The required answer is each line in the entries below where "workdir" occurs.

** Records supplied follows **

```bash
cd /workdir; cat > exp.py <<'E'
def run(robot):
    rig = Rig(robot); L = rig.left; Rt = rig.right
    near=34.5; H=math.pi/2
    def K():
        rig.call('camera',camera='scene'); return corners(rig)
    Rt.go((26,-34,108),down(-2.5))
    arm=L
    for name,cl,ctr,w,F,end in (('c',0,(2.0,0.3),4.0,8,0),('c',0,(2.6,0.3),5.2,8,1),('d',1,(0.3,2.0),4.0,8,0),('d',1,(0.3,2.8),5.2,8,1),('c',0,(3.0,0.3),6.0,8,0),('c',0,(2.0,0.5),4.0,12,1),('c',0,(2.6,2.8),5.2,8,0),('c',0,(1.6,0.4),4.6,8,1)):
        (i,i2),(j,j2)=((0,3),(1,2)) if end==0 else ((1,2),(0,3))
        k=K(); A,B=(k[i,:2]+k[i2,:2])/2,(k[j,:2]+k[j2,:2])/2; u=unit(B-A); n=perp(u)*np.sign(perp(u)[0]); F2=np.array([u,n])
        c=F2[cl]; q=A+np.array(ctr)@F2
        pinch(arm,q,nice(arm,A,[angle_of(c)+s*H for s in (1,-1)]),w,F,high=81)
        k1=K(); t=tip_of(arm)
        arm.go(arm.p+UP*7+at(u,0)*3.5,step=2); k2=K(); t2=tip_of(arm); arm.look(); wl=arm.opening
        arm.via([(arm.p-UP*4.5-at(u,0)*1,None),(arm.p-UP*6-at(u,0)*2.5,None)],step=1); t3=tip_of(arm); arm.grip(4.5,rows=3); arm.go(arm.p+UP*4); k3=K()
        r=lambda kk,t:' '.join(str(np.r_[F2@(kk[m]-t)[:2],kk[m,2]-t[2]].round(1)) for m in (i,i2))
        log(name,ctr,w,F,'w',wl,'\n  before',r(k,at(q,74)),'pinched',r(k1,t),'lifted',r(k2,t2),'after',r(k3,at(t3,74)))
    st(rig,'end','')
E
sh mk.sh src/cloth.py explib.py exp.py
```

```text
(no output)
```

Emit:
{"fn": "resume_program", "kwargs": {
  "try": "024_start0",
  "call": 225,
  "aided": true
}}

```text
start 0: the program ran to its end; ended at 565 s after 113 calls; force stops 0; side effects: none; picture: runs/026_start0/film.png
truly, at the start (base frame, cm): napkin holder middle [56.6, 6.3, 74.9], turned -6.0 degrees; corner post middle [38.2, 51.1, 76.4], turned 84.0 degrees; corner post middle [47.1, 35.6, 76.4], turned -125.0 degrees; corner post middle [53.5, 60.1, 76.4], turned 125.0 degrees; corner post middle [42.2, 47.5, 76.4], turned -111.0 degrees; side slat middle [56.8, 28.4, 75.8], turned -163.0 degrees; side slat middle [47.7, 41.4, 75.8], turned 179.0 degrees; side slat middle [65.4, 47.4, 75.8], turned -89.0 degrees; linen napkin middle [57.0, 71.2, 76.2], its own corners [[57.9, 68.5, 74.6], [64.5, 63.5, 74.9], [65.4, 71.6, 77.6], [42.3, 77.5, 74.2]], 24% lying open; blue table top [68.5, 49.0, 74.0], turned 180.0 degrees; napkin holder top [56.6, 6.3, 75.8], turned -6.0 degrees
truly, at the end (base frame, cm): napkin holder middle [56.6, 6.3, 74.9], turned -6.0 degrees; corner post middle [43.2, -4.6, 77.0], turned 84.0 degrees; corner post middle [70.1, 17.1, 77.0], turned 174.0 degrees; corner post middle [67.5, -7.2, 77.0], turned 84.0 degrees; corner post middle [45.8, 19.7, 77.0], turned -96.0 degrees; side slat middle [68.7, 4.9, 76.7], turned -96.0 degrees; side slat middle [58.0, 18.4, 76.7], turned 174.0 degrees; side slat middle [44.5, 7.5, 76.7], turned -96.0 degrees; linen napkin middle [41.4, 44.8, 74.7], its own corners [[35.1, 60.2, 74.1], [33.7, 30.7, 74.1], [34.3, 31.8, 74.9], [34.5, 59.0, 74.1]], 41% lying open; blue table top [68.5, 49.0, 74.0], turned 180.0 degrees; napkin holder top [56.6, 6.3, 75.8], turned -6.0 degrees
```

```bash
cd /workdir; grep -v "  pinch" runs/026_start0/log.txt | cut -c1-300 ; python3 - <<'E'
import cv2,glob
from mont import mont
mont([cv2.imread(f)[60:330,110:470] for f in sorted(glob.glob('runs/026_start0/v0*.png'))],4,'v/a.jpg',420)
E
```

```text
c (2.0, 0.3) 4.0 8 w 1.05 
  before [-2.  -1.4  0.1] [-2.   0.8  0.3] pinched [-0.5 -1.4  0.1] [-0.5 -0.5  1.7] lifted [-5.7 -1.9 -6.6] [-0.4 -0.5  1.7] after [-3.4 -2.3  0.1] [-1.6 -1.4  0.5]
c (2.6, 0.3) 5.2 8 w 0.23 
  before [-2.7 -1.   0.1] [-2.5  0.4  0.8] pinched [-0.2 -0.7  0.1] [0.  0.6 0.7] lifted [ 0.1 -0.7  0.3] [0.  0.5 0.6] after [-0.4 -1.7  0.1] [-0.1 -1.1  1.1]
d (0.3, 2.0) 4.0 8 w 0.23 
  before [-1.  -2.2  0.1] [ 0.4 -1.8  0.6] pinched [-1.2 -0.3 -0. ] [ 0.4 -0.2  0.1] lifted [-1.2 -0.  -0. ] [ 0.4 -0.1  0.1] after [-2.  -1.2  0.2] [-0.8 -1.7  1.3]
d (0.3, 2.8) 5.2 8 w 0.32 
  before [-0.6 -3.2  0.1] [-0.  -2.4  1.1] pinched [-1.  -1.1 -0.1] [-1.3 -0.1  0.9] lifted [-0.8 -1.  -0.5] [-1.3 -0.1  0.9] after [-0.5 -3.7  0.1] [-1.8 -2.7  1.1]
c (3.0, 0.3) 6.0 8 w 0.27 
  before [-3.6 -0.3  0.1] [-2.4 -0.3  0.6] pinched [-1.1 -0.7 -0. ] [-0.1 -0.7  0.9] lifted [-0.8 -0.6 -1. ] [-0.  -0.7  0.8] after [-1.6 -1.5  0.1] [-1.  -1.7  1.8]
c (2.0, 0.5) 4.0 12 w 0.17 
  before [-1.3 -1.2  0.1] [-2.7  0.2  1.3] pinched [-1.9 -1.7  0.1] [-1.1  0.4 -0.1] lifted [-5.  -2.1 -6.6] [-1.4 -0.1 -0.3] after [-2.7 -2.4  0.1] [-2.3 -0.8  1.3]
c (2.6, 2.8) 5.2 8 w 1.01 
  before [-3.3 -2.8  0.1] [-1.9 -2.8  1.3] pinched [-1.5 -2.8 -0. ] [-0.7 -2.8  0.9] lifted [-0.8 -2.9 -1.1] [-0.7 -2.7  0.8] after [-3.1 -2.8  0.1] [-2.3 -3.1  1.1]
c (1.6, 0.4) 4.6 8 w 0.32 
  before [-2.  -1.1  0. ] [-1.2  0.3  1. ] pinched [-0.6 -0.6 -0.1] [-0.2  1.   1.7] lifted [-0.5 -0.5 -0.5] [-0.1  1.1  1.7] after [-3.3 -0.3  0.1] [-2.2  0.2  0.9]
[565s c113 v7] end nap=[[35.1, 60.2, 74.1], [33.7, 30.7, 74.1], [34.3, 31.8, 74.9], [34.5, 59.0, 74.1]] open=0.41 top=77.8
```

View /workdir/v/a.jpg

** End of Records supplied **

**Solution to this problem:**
cd /workdir; cat > exp.py <<'E'
cd /workdir; grep -v "  pinch" runs/026_start0/log.txt | cut -c1-300 ; python3 - <<'E'
View /workdir/v/a.jpg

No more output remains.